Production tax expense averaged $4.02 per Boe in the second quarter of 2018 compared to $2.25 per Boe in the second quarter of 2017. Production tax expense averaged approximately 9% of revenues in the second quarter of 2018 compared to 7% of revenues in the second quarter of 2017. The increase was due to a higher estimated effective tax rate for Colorado severance taxes and is currently expected to approximate this level for the remainder of the year.

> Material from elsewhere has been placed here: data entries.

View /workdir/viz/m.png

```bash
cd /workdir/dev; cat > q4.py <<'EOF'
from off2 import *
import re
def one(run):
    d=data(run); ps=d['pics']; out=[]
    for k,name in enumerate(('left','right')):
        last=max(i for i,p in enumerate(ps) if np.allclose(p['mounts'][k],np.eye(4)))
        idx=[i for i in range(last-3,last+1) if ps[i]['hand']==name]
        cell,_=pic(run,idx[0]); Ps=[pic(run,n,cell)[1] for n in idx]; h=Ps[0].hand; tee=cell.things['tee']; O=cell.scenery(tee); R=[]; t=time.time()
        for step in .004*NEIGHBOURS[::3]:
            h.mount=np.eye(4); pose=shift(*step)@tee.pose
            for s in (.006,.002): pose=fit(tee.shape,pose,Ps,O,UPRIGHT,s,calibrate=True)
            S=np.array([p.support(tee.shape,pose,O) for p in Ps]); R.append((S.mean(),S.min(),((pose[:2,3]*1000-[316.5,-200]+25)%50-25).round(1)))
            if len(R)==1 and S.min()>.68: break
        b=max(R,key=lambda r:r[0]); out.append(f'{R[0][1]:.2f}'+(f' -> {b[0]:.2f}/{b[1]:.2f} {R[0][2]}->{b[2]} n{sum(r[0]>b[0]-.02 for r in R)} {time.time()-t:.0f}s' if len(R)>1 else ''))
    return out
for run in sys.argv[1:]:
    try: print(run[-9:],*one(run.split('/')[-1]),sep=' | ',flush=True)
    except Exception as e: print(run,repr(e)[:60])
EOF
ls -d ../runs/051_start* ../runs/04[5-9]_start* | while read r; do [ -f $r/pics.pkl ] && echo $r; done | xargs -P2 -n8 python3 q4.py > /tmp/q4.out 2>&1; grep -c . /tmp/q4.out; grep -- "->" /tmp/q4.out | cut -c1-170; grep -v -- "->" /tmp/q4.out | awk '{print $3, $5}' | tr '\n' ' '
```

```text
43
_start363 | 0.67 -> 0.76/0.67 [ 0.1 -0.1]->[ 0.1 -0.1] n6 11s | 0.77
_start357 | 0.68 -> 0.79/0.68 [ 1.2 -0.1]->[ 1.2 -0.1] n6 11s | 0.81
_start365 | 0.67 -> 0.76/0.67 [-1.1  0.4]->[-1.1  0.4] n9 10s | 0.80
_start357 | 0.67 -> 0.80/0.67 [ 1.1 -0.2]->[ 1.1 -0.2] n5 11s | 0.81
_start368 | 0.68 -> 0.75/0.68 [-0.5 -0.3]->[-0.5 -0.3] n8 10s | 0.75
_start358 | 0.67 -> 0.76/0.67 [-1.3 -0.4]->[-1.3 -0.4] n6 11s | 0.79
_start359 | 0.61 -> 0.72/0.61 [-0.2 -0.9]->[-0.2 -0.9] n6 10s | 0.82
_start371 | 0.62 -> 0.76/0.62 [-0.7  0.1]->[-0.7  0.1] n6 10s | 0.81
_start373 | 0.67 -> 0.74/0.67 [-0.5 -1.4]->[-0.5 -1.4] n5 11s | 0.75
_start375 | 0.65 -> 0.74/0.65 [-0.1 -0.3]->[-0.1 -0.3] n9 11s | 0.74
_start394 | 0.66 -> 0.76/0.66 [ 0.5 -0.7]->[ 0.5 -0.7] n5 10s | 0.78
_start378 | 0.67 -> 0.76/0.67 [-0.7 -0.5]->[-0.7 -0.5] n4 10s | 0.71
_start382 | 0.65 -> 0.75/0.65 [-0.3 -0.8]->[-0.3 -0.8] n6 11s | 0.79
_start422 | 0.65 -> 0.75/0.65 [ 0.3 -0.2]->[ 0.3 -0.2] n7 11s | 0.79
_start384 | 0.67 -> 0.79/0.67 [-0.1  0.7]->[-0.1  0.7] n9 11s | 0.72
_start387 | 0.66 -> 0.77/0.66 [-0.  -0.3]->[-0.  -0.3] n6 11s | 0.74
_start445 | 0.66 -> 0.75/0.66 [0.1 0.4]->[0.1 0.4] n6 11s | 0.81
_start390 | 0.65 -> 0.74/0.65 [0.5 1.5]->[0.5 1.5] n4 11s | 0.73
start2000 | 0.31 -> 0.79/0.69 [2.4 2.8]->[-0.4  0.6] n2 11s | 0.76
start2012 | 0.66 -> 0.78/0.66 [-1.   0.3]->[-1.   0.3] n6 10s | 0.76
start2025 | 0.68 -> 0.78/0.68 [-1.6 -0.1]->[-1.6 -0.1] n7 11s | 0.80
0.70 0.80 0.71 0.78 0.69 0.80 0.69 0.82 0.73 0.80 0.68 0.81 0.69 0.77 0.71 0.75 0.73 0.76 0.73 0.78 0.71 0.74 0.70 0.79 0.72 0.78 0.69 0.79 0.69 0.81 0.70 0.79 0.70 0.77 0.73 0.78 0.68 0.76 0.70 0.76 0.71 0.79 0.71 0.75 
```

Depreciation, depletion and amortization ("DD&A") averaged $21.66 per Boe in the second quarter of 2018 compared to $25.78 per Boe in the second quarter of 2017. Lower DD&A on a per unit basis compared to the second quarter of 2017 was primarily the result of proved reserves added at lower costs.


Three Months Ended
June 30,


Three Months Ended
March 31,


2018


2017


Change


2018


Change

Average Costs (per Boe):










Lease operating expenses

$

3.15



$

3.61



(13)

%


$

3.27



(4)

%

Gathering, transportation and processing expense

0.42



0.35



20

%


0.22



91

%

Production tax expenses

4.02



2.25



79

%


2.70



49

%

Depreciation, depletion and amortization

21.66



25.78



(16)

%


21.41



1

%

General and administrative expense

4.83



5.86



(18)

%


5.28



(9)

%

Debt and Liquidity

At June 30, 2018, the principal debt balance was $627.1 million, while cash and cash equivalents were $107.4 million, resulting in net debt of $519.7 million. Cash and cash equivalents were primarily used during the quarter to execute on the second quarter development program.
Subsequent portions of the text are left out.